19238

JAX, M.D.: End-to-End Differentiable, Hardware Accelerated, Molecular Dynamics in Pure Python

Samuel S. Schoenholz, Ekin D. Cubuk
Google Brain
arXiv:1912.04232 [physics.comp-ph], (9 Dec 2019)

@misc{schoenholz2019jax,

   title={JAX, M.D.: End-to-End Differentiable, Hardware Accelerated, Molecular Dynamics in Pure Python},

   author={Samuel S. Schoenholz and Ekin D. Cubuk},

   year={2019},

   eprint={1912.04232},

   archivePrefix={arXiv},

   primaryClass={physics.comp-ph}

}

A large fraction of computational science involves simulating the dynamics of particles that interact via pairwise or many-body interactions. These simulations, called Molecular Dynamics (MD), span a vast range of subjects from physics and materials science to biochemistry and drug discovery. Most MD software involves significant use of handwritten derivatives and code reuse across C++, FORTRAN, and CUDA. This is reminiscent of the state of machine learning before automatic differentiation became popular. In this work we bring the substantial advances in software that have taken place in machine learning to MD with JAX, M.D. (JAX MD).
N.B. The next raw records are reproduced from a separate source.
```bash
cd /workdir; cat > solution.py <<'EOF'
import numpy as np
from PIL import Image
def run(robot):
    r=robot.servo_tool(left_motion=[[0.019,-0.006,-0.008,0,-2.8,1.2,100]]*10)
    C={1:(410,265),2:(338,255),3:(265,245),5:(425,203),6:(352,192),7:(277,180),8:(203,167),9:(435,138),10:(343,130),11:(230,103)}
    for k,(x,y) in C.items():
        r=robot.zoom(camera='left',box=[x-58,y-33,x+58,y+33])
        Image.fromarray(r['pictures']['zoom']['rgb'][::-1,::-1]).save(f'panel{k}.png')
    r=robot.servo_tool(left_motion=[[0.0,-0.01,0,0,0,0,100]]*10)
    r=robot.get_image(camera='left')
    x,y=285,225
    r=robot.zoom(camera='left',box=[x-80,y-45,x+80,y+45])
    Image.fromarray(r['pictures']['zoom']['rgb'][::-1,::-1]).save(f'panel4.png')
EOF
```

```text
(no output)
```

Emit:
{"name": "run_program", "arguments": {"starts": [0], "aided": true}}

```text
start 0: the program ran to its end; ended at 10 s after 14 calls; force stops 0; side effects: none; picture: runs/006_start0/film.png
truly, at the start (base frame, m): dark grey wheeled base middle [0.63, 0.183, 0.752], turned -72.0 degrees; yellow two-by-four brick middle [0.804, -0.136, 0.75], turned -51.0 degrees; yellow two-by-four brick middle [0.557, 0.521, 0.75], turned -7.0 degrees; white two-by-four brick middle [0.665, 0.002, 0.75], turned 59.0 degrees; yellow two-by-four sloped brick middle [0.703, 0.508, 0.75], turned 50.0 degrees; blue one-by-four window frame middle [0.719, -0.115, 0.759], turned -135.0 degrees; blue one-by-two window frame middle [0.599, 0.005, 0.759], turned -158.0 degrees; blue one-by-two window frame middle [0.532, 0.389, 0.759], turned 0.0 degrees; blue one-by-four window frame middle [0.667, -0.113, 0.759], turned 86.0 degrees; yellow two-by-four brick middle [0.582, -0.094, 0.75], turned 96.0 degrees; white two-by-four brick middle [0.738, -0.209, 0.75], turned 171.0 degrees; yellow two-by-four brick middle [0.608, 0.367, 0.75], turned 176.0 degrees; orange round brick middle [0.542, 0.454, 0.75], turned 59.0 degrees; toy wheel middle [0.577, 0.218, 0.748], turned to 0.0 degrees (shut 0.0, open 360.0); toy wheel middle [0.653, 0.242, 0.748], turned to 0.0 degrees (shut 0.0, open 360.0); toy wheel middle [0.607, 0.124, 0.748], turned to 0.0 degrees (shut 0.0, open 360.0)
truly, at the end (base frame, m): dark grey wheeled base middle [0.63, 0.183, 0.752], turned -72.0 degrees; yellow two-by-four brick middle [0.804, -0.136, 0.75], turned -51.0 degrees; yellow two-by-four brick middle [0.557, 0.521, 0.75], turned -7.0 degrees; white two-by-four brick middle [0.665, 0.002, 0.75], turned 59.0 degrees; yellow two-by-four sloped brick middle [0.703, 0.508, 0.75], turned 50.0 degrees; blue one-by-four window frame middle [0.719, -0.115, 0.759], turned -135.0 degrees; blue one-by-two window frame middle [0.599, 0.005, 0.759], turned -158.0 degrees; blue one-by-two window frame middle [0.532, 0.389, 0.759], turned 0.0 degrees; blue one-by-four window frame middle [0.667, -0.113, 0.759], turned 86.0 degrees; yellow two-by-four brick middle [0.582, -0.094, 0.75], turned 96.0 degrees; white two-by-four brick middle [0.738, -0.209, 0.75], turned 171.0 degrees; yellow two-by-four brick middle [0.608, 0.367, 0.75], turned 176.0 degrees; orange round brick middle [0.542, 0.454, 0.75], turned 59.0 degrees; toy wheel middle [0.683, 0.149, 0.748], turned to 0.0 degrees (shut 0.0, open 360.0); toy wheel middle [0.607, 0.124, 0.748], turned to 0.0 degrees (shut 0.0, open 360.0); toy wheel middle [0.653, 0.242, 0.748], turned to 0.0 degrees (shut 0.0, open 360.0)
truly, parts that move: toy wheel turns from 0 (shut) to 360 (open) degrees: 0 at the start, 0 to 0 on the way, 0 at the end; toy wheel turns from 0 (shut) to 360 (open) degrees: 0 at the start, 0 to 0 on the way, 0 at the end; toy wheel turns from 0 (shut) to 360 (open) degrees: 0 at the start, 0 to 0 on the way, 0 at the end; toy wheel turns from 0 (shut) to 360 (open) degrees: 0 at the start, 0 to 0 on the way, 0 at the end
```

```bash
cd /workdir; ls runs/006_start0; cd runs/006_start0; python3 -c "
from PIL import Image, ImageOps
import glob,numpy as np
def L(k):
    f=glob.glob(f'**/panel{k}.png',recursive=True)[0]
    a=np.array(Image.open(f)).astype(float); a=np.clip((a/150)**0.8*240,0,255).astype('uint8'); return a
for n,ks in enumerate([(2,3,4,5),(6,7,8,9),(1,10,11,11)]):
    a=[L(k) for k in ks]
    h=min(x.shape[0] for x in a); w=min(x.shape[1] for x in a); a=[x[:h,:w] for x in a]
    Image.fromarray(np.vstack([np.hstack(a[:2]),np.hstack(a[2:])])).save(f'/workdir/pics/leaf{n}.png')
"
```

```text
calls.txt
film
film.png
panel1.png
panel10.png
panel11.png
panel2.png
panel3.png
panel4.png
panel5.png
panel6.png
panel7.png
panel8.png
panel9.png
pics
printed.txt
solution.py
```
JAX MD is an end-to-end differentiable MD package written entirely in Python that can be just-in-time compiled to CPU, GPU, or TPU. JAX MD allows researchers to iterate extremely quickly and lets researchers easily incorporate machine learning models into their workflows. Finally, since all of the simulation code is written in Python, researchers can have unprecedented flexibility in setting up experiments without having to edit any low-level C++ or CUDA code. In addition to making existing workloads easier, JAX MD allows researchers to take derivatives through whole-simulations as well as seamlessly incorporate neural networks into simulations. This paper explores the architecture of JAX MD and its capabilities through several vignettes. Code is available. We also provide an interactive Colab notebook that goes through all of the experiments discussed in the paper.